The genus name Fona comes from the ancestral creation story of the Chamorro people, who are the indigenous populations of Guam and the Pacific Mariana Islands. Fo’na and Pontan were brother and sister explorers who discovered the island and became the land and sky. The species name honors Lisa Herzog, the paleontology operations manager at the North Carolina Museum of Natural Sciences, for her invaluable contributions and dedication to the field of paleontology.

“I wanted to honor the indigenous mythology of Guam, which is where my Chamorro ancestors are from,” Avrahami says. “In the myth, Fo’na became part of the land when she died, and from her body sprung forth new life, which to me, ties into fossilization, beauty, and creation. Fona was most likely covered in a downy coat of colorful feathers. The species name is for Lisa Herzog, who has been integral to all this work and discovered one of the most exceptional Fona specimens of several individuals preserved together in what was likely a burrow.”

Fona is also a distant relative of another famous North Carolina fossil: Willo, a Thescelosaurus neglectus specimen currently housed at the museum and also thought to have adaptations for a semifossorial — or partially underground — lifestyle, research that was published late in 2023 by Zanno and former NC State postdoctoral researcher David Button.

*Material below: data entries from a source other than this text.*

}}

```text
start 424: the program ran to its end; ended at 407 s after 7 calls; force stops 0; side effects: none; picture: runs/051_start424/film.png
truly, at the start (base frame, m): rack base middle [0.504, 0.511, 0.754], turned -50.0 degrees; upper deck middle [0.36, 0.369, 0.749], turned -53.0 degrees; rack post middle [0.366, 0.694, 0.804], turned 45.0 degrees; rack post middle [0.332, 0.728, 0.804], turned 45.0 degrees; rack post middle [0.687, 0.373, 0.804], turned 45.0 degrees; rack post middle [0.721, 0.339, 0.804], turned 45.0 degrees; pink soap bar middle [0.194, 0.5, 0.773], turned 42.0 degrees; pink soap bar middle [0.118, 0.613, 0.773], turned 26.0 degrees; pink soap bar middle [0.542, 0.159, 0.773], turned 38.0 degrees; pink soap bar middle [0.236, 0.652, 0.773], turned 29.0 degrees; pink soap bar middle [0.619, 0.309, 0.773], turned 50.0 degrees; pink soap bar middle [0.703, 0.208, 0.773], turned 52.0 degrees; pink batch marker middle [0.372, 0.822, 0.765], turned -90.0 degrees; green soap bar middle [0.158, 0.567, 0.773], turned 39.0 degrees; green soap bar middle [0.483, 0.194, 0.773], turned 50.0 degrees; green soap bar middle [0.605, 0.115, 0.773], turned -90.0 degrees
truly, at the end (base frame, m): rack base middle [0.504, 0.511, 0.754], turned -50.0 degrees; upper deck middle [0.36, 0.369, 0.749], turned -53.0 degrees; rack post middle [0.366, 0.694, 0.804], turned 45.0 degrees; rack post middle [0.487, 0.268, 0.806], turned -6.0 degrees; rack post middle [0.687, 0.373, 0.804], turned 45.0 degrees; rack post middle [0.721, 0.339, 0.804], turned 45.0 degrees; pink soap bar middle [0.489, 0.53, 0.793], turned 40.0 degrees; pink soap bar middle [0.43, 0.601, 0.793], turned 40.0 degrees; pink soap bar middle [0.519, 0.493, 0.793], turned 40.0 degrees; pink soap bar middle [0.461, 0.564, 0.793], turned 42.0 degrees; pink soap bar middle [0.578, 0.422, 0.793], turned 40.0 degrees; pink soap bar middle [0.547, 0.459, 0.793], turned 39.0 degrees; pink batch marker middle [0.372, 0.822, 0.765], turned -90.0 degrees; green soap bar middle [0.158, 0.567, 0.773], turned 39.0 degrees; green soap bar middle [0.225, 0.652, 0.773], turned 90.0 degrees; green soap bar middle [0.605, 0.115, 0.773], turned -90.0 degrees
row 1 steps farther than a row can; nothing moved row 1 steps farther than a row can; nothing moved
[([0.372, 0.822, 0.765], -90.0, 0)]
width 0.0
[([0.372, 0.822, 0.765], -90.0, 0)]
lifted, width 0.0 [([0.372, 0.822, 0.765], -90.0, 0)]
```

“T. neglectus was at the tail end of this lineage — Fona is its ancestor from about 35 million years prior,” Avrahami says.

The researchers believe Fona is key to expanding our understanding of Cretaceous ecosystems.

Fona gives us insight into the third dimension an animal can occupy by moving underground,” says Avrahami. “It adds to the richness of the fossil record and expands the known diversity of small-bodied herbivores, which remain poorly understood despite being incredibly integral components of Cretaceous ecosystems.”

“People tend to have a myopic view of dinosaurs that hasn’t kept up with the science,” Zanno says. “We now know that dinosaur diversity ran the gamut from tiny arboreal gliders and nocturnal hunters, to sloth-like grazers, and yes, even subterranean shelterers.”

The work appears in The Anatomical Record. Peter Makovicky of the University of Minnesota and Ryan Tucker of Stellenbosch University also contributed to the work.